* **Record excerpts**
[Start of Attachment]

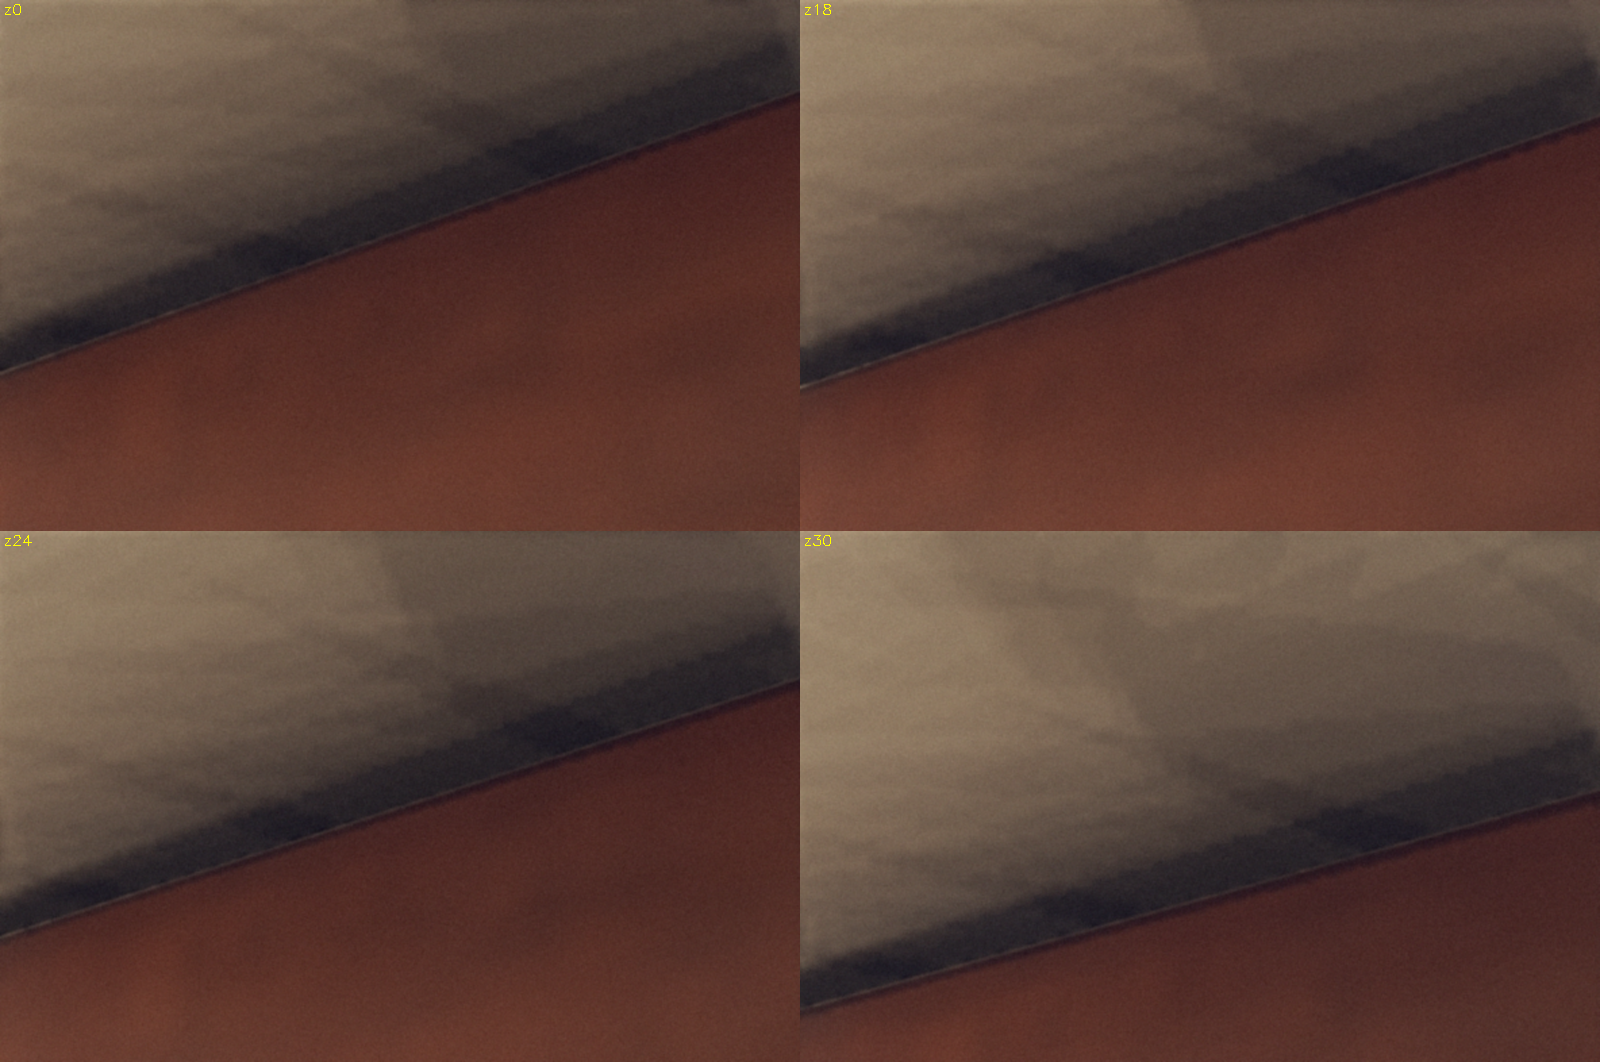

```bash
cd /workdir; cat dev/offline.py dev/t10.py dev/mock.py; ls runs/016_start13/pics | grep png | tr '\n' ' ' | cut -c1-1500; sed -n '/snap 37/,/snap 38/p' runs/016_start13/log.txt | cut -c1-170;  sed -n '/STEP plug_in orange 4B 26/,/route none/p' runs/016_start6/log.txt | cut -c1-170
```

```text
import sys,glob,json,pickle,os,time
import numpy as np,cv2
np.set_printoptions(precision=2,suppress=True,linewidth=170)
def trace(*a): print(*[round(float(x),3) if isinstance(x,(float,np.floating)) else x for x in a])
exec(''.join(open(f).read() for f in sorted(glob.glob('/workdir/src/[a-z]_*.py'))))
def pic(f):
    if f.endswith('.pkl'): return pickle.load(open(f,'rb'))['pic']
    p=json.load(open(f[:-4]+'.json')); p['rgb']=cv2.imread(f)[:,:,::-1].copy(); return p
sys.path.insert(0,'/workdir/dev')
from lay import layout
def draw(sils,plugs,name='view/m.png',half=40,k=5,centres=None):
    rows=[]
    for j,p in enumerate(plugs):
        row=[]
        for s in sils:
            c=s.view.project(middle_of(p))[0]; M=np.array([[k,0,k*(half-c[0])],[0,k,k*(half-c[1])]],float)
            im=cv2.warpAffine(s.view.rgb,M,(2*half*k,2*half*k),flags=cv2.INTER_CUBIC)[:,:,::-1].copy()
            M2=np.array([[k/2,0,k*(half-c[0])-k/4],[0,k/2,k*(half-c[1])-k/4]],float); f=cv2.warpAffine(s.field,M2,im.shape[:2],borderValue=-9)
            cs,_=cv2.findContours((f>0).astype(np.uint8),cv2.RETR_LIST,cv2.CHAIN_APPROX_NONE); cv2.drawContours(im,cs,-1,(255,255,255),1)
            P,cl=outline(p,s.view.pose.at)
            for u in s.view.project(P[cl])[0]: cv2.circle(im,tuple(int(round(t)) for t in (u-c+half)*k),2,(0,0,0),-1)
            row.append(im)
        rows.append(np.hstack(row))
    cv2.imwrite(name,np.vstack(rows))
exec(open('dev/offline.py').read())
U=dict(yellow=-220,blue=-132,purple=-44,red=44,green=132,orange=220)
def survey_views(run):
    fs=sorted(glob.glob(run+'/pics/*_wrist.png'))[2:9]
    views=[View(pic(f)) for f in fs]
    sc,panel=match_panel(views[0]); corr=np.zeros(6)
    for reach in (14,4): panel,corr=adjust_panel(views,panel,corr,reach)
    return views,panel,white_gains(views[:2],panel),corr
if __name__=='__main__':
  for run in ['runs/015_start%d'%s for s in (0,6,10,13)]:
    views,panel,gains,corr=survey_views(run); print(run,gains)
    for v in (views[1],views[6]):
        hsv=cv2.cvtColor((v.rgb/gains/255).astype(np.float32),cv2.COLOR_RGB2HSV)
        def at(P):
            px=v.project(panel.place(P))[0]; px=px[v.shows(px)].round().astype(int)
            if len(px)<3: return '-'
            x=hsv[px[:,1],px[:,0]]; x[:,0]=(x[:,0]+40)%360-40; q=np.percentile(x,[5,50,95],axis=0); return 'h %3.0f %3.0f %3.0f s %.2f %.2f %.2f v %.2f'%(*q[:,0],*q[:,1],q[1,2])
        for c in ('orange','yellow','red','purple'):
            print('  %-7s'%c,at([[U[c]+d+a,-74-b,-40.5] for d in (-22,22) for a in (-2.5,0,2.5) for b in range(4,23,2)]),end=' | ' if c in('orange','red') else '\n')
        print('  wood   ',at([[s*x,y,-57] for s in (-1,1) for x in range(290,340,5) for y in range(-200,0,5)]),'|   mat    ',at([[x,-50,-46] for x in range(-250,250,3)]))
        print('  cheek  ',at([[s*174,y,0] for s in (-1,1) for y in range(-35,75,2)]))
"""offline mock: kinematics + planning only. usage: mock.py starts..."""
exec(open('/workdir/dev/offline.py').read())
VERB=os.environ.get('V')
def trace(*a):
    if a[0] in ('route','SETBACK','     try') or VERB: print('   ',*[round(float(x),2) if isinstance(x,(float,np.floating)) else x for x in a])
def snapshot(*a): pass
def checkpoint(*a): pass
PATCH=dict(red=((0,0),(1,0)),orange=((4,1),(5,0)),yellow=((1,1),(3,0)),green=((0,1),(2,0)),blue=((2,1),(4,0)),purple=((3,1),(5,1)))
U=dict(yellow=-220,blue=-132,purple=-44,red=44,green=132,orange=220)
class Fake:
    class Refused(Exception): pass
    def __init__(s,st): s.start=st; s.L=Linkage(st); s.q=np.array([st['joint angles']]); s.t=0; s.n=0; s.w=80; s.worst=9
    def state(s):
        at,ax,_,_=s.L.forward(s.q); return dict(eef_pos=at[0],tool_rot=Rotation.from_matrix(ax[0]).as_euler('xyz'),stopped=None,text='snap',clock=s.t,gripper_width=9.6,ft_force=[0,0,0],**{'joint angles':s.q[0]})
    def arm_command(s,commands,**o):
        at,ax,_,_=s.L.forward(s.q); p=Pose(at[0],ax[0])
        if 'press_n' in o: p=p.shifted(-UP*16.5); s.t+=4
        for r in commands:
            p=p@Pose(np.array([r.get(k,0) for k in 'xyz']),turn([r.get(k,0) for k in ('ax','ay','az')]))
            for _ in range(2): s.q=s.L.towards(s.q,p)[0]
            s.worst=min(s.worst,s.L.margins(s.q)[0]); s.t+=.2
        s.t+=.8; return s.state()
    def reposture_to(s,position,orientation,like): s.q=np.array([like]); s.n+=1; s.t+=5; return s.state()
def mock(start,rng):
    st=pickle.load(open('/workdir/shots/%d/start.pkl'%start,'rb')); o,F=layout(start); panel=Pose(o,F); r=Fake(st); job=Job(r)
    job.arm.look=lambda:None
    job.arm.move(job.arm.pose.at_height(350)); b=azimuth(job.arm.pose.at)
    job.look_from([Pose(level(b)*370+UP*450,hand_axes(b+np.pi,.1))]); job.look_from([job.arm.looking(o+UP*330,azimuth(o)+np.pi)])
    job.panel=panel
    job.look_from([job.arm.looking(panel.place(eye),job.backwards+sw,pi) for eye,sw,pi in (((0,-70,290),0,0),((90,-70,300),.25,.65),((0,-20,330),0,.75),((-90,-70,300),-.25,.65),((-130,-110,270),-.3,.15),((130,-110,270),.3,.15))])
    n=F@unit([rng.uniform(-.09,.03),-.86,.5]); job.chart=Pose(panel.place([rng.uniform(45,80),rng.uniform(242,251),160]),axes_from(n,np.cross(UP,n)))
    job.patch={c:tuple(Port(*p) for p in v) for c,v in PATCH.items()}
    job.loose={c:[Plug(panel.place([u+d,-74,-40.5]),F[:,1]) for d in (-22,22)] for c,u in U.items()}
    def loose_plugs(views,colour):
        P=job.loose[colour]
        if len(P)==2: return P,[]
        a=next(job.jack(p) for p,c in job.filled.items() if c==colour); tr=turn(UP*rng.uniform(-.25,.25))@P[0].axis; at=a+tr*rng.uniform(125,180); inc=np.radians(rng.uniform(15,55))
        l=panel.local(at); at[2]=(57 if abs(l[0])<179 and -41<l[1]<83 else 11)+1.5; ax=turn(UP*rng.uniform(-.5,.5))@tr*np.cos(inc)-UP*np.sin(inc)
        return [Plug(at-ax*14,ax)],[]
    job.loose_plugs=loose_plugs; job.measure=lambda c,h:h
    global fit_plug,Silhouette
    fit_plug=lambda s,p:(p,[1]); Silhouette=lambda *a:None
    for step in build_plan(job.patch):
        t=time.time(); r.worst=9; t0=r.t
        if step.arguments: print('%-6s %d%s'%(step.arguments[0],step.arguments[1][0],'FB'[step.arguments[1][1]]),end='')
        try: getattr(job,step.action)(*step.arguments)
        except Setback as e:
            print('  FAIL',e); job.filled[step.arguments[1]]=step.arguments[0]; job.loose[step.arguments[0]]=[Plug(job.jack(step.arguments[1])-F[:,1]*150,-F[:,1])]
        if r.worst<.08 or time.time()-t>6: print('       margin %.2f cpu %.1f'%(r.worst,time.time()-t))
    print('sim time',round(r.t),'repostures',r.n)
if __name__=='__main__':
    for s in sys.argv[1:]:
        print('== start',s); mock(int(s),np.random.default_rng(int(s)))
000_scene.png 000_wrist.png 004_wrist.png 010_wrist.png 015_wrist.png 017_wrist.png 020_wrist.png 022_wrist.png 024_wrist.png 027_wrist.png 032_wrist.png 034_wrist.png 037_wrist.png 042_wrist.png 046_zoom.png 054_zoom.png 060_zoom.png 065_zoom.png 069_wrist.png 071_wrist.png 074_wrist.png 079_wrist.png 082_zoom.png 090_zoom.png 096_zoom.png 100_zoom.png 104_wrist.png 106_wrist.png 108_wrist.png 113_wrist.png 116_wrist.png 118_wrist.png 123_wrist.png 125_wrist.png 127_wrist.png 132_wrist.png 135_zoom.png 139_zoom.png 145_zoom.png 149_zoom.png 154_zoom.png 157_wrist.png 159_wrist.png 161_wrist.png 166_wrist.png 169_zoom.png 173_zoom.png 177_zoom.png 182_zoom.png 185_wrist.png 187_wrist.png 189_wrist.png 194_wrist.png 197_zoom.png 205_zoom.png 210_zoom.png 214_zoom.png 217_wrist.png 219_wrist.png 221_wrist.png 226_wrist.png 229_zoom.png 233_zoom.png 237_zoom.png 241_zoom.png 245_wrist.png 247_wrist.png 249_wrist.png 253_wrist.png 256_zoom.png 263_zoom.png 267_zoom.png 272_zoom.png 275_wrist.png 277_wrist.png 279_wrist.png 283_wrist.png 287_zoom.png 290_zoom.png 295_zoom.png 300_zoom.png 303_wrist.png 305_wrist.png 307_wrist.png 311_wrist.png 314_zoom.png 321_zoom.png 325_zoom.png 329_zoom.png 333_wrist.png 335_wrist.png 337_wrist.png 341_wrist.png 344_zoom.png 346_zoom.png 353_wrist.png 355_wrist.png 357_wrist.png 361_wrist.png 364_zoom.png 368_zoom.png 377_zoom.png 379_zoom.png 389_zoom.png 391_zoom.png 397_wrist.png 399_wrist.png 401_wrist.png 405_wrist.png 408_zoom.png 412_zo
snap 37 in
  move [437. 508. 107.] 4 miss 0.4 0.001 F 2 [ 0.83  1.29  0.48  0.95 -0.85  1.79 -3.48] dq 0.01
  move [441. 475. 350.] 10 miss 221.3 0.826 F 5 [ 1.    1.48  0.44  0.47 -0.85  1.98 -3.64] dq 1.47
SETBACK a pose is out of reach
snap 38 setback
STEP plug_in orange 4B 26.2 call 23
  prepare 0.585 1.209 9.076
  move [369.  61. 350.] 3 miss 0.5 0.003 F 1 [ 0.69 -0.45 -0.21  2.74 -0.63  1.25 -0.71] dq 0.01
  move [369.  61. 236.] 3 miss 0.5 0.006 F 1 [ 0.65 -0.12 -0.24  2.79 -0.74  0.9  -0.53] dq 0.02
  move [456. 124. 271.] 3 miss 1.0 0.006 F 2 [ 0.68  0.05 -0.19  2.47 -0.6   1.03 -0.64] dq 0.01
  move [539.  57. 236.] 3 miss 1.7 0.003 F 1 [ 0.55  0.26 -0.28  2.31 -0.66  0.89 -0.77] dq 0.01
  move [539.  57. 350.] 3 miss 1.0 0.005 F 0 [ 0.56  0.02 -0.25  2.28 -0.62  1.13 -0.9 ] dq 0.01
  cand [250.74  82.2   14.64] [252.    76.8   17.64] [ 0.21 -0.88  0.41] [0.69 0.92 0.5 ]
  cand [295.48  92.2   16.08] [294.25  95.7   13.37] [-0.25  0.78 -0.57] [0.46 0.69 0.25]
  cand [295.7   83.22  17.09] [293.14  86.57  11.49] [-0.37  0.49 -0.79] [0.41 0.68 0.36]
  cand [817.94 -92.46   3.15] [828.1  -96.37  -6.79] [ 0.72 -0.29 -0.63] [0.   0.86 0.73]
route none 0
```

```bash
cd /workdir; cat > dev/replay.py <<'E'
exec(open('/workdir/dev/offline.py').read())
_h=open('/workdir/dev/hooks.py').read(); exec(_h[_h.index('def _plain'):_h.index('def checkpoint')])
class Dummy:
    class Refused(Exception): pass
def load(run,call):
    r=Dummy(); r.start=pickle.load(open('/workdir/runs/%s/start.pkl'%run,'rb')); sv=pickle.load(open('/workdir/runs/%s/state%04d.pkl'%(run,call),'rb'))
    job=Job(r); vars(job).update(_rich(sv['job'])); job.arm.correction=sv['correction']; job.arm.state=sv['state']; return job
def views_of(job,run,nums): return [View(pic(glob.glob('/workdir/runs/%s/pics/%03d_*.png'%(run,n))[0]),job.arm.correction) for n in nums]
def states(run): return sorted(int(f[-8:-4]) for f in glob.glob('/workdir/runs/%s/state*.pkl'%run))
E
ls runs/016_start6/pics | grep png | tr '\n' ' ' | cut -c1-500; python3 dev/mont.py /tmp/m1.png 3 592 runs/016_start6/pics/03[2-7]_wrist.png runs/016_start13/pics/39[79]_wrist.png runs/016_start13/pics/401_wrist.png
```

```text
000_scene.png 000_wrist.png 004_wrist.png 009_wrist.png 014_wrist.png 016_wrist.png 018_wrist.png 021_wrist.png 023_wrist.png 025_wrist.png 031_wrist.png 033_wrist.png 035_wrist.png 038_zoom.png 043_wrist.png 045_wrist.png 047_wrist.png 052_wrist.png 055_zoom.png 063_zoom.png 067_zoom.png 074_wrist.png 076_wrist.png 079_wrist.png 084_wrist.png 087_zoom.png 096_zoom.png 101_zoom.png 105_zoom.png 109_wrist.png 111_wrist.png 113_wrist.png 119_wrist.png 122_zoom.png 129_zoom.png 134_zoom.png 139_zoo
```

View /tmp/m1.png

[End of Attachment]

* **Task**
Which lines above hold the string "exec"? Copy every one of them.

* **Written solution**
exec(''.join(open(f).read() for f in sorted(glob.glob('/workdir/src/[a-z]_*.py'))))
exec(open('dev/offline.py').read())
exec(open('/workdir/dev/offline.py').read())
exec(open('/workdir/dev/offline.py').read())
_h=open('/workdir/dev/hooks.py').read(); exec(_h[_h.index('def _plain'):_h.index('def checkpoint')])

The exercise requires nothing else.